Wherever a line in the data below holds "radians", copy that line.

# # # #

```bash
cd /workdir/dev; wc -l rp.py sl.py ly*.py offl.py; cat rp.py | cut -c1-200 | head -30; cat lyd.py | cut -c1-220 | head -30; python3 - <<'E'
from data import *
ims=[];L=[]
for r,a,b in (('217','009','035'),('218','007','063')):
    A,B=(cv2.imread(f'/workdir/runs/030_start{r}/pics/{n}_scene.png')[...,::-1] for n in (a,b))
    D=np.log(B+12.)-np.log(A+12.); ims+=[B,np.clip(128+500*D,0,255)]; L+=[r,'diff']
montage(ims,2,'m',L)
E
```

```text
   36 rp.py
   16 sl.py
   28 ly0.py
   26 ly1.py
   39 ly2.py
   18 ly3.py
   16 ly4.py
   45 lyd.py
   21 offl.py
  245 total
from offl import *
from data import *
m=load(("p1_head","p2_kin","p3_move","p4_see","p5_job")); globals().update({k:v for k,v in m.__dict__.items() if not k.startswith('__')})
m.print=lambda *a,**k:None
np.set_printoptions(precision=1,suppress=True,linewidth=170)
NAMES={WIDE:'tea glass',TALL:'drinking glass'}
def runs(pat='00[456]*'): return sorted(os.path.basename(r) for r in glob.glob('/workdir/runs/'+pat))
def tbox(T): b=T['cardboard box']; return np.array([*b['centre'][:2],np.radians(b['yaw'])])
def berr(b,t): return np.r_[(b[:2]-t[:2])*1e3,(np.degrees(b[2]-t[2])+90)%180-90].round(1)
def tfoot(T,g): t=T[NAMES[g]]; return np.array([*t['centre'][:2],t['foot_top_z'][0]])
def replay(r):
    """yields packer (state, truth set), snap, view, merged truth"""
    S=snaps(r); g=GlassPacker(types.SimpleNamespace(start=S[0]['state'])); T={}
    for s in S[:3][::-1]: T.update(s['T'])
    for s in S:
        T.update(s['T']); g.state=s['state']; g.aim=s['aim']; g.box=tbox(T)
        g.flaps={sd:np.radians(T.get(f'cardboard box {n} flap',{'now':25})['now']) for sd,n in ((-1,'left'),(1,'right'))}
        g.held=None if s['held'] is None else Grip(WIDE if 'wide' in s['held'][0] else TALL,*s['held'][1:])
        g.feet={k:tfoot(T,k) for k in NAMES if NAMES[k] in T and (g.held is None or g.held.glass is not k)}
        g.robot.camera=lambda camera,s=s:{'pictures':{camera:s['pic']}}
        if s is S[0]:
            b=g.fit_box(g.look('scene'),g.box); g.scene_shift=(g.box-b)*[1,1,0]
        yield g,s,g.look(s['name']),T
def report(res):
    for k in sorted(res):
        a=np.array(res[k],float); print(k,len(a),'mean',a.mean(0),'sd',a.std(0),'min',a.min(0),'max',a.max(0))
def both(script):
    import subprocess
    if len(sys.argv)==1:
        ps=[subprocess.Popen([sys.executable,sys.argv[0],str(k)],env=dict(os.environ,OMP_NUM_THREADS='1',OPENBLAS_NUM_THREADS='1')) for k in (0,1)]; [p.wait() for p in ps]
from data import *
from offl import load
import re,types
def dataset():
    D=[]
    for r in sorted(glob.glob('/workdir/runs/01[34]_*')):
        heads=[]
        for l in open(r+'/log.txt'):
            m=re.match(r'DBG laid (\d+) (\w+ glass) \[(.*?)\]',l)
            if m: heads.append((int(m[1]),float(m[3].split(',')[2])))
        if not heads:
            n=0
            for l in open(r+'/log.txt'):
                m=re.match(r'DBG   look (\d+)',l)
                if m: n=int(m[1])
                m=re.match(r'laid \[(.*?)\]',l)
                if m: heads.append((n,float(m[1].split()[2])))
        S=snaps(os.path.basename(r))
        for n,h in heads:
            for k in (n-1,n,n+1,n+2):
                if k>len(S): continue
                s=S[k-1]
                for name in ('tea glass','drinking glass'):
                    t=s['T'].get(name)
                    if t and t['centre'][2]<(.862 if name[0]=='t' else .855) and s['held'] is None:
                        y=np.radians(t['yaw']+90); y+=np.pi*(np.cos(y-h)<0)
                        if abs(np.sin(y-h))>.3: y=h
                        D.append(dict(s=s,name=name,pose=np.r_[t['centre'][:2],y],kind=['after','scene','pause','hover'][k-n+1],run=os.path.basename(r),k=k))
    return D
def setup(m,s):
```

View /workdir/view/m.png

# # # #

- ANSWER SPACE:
def tbox(T): b=T['cardboard box']; return np.array([*b['centre'][:2],np.radians(b['yaw'])])
        g.flaps={sd:np.radians(T.get(f'cardboard box {n} flap',{'now':25})['now']) for sd,n in ((-1,'left'),(1,'right'))}
                        y=np.radians(t['yaw']+90); y+=np.pi*(np.cos(y-h)<0)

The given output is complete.